In atherosclerotic plaques, the fully cross-linked type III collagen was the major collagen type. Type III collagen was completely processed, since the amount of type III pN-collagen was negligible. The amounts of free type I and III procollagen propeptides in the soluble fraction were small, indicating a low rate of collagen turnover. The proportion of type III collagen was lower in abdominal aortic aneurysms than in atherosclerotic aortic control samples. Furthermore, the amount of type III pN-collagen was significantly increased in aneurysms. Type I and III collagens were also maturely cross-linked in colon diverticulosis, the only difference from normal colon tissue being the increased amount of the aminoterminal propeptide of type III procollagen in the soluble tissue extract, indicating a slightly increased metabolic activity of type III collagen.
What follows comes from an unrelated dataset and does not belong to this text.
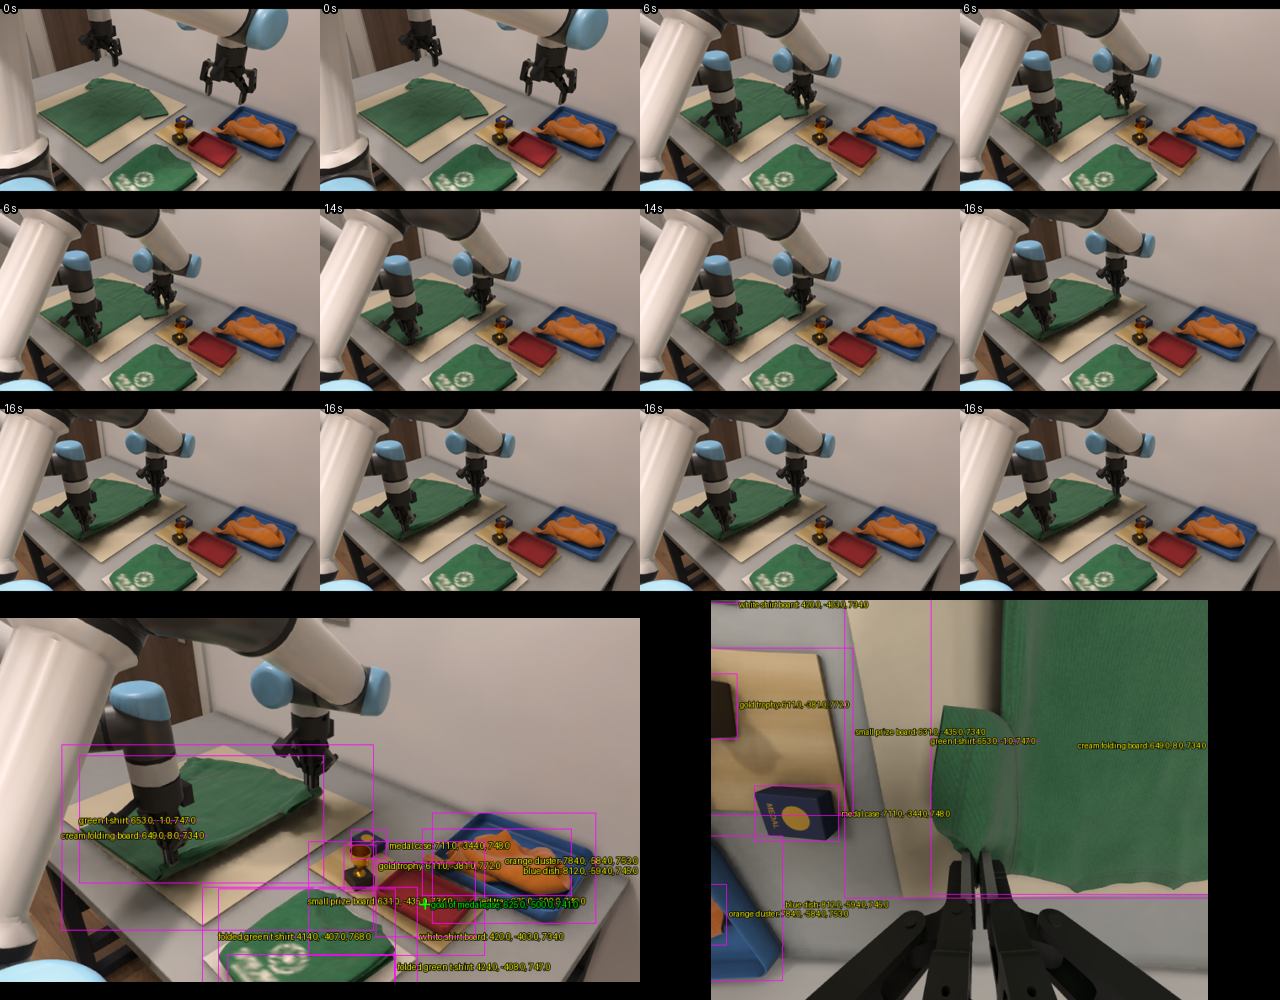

In malignant ovarian tumors, the cross-linking of type I and III collagens was defective. A similar trend was also seen for type I collagen in colon cancer. Even though procollagen synthesis was increased in these malignancies, the total collagen content and the amounts of cross-linked collagens were decreased. The amount of type III pN-collagen was increased in malignant ovarian tumors, whereas no such tendency was seen in colon cancer.
These findings suggest a wide variety of changes in the metabolism of type I and III collagens in diseases. Defective processing and cross-link maturation of these collagen types might result in impaired fibril formation or increased susceptibility of collagens to proteolytic attack - both of them processes with a potential role in the pathogenesis of diseases.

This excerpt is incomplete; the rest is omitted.